Although they have wings and depend on their cloning mates to care for them, these queen-like mutants sometimes carry larvae as workers (REUTERS)

About ten years ago, scientists observing clone ants discovered something strange: although this species is known to have no queen, some ants they posed as queens of the colony, dominate his fellow workers. Are so called queens They had giant wings, eyes and ovaries.

Researchers had long assumed that these ants Relying on other workers for their survival, they acquired these traits one by one, through a series of mutations. But now scientists have discovered that a single “supergene” mutation can convert normal clonal workers from raider ants (Ooceraea biroi) In queen-like parasitic sloths.

“It was a shocking discovery,” he said. Live Science in an email Trible “Buck” by Waring, entomologist, John Harvard Distinguished Science Fellow and lead author of the study in which the results were published. “The clonal raider ant is a queenless species of ant, and winged adult females have never been observed in this species before.”

Pseudo-queens are born with wings that lose in adulthood, but retain scars visible. They are the same size as worker ants, but their indifference general A works such as brood care, foraging and nest defense set them apart in the colony.

These newly discovered parasites may be an example of how mutations in "supergenes"or groups of genes inherited together, can accelerate evolution (REUTERS)
These newly discovered parasites may be an example of how mutations in ‘supergenes’, or groups of genes inherited together, can speed up evolution (REUTERS)

The researchers isolated the parasites and discovered that their offspring also had wings, suggesting that the queen’s traits were genetic. They performed analyzes to confirm this observation and discovered a mutation in a “supergene” on chromosome 13.

For them, this mutation it may have been the switch that transformed the clonal robber ants from the “wild type” usually found in nature into a mutant variant of the same species.

“It really is amazingsince parasites differ from wild ones in many characteristics, such as morphology (segmented thorax), anatomy and even behavior,” he said. Daniel Kronauerassociate professor and director of the Social Evolution and Behavior Laboratory Since Rockefeller University of New York.

What we are describing here is a mutant strain very close to its ancestors wild type.
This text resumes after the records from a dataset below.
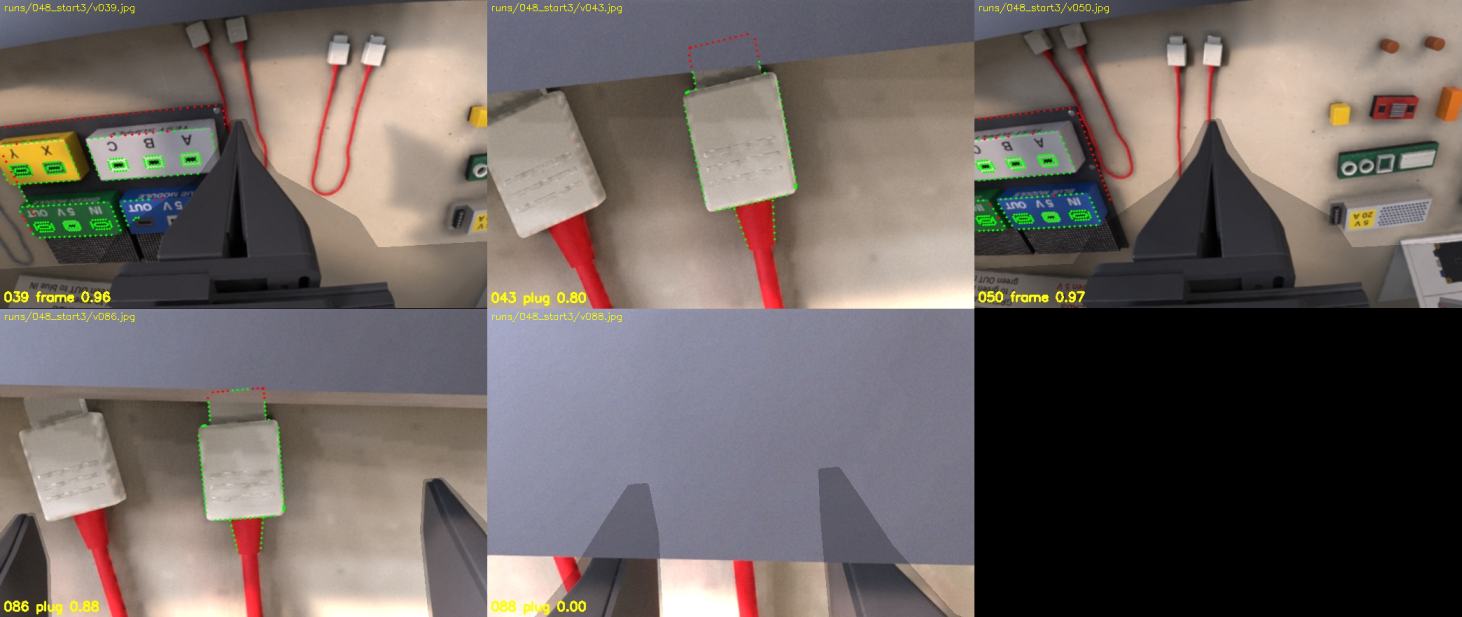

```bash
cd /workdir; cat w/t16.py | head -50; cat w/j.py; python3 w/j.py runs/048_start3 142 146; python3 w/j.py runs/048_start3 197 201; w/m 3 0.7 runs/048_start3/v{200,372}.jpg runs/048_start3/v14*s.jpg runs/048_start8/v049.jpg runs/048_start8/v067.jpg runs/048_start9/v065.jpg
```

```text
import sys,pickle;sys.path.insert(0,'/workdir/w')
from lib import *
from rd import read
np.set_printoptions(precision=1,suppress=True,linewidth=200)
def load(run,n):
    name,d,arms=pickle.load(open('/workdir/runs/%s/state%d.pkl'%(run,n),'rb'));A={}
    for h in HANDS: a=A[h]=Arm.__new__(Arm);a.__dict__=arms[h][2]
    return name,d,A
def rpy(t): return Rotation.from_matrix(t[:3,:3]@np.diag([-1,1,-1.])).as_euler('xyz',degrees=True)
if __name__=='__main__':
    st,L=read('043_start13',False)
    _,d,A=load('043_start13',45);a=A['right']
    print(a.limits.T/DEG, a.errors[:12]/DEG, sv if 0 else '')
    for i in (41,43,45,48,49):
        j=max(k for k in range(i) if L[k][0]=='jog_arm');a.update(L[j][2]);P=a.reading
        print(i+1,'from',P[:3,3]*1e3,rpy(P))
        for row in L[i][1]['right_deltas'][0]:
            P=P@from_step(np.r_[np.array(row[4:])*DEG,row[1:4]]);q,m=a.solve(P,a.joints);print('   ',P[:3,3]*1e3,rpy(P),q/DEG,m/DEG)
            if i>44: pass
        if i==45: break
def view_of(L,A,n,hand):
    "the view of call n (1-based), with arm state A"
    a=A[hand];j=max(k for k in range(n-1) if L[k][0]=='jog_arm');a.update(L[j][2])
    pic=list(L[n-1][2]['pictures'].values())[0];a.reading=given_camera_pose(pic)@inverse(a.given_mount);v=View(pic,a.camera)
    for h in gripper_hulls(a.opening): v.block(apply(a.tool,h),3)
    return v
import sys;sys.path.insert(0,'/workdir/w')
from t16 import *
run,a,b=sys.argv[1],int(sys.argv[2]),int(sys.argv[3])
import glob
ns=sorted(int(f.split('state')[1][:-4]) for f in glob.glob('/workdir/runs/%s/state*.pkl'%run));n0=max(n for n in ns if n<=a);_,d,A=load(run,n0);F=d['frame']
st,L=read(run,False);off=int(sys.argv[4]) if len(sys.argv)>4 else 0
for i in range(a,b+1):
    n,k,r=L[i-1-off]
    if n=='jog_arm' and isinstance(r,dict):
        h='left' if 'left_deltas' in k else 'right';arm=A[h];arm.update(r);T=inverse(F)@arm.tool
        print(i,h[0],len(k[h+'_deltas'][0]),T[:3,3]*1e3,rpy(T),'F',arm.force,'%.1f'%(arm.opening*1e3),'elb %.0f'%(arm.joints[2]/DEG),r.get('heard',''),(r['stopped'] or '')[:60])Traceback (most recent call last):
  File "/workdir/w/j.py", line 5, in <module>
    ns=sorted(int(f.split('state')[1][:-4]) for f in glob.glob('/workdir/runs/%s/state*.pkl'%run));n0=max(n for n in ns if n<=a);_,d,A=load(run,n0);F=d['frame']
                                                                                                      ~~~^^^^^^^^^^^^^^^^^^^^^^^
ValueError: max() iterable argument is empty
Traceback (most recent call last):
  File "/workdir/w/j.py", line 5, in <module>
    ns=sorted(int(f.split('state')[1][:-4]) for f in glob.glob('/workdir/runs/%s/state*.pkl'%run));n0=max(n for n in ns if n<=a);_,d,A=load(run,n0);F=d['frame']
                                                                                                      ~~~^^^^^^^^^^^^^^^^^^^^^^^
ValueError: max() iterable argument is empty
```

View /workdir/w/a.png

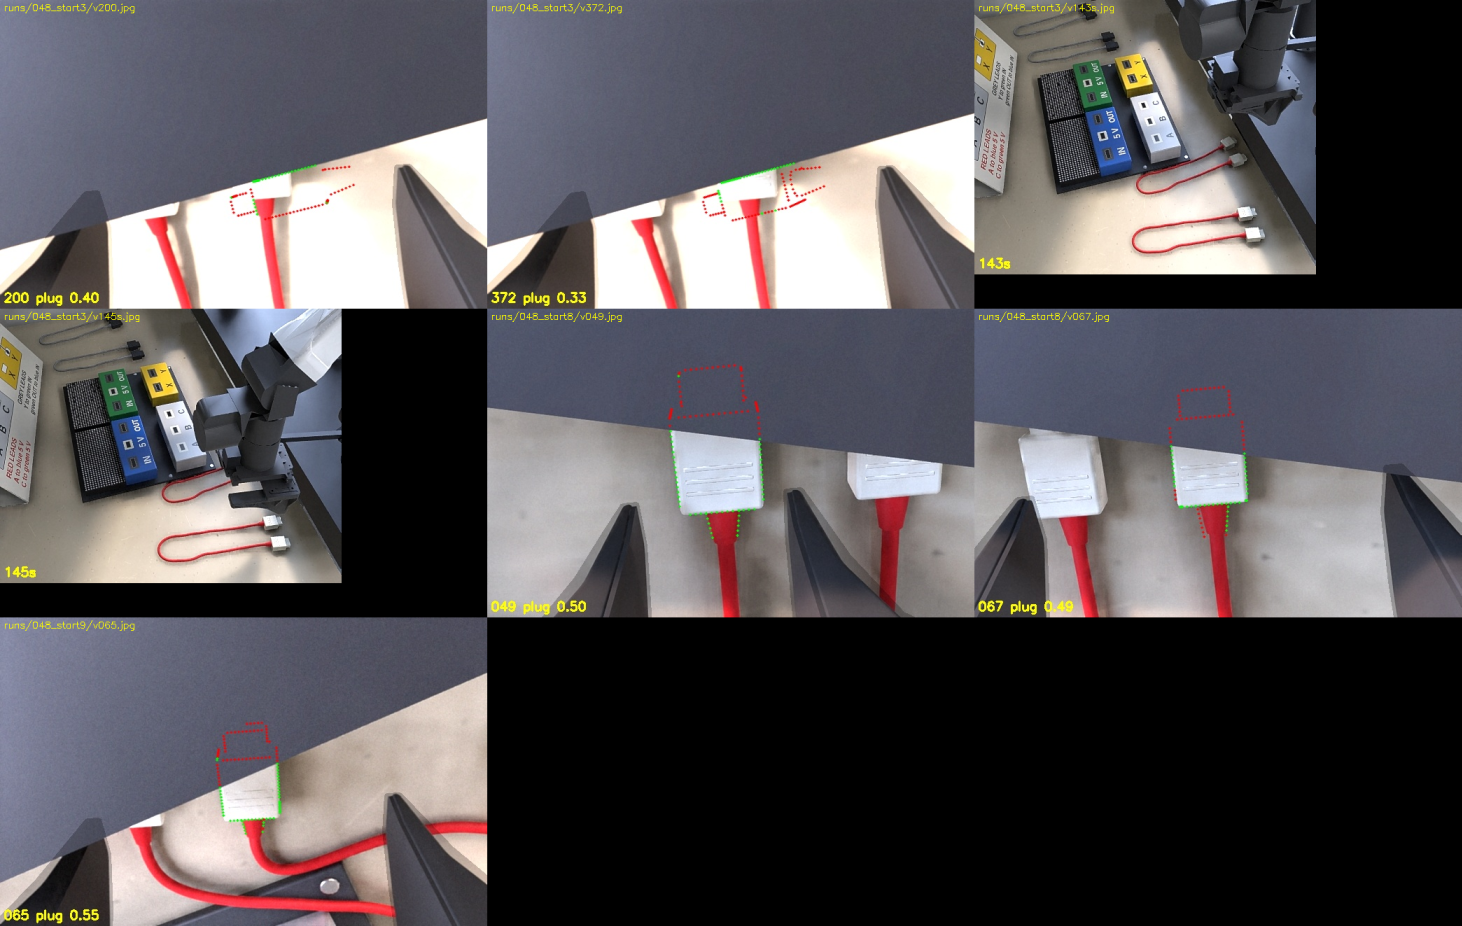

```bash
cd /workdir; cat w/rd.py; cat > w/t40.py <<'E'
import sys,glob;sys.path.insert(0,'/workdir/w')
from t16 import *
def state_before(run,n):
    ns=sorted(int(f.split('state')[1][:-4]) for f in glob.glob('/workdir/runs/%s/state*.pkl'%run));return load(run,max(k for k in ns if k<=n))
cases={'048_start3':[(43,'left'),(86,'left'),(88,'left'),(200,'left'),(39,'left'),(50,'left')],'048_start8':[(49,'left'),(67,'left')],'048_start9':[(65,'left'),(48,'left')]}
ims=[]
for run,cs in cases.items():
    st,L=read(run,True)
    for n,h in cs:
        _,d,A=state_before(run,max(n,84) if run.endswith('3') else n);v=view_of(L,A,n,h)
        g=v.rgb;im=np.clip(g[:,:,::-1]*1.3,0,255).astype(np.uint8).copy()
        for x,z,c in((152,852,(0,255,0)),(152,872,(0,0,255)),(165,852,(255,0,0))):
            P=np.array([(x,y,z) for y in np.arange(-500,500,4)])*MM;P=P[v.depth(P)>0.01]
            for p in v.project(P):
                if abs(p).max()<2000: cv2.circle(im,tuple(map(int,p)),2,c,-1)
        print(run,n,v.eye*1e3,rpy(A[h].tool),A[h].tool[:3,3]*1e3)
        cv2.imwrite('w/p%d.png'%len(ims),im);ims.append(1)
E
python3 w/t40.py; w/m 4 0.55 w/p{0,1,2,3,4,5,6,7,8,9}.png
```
So it’s not really a different species, but what could be considered an intermediate form, Kronauer added.

Parasitic ants are not uncommon.  Some 400 species of ants live quietly and unscathed inside the nests of other ants, usually of different species, and depend on workers to keep them and their young safe and well-fed (REUTERS)
Parasitic ants are not uncommon. Some 400 species of ants live quietly and unscathed inside the nests of other ants, usually of different species, and depend on workers to keep them and their young safe and well-fed (REUTERS)

Researchers have observed that future queens they laid twice as many eggs than normal clone ants. However, they cannot let their numbers grow too much, as they need workers. “When they become too common, they run into problems,” Kronauer said. The parasites hook their bulky wings into the skin of the pupae as they molt, and if there aren’t enough workers around to help disentangle them, many of them die.

According to the study, published February 28 in the journal current biology, the optimal point seems to be when the parasites make up about a quarter of the colony. When the proportion of budding queens was higher, their Survival rate they fell.

Although some species of exclusively social parasitic queen ants exist in nature, the cloning ant is the first documented to have developed aspirants within its own species. “I was very surprised to find these ants,” Kronauer said.

And he concluded: “The social parasites they tend to be very rare and are only found in a few colonies of the host species. But the crazy thing about this is that the parasites have to appeared in the host colony by mutation, instead of having infiltrated the colony from the outside, as social parasites do in the wild.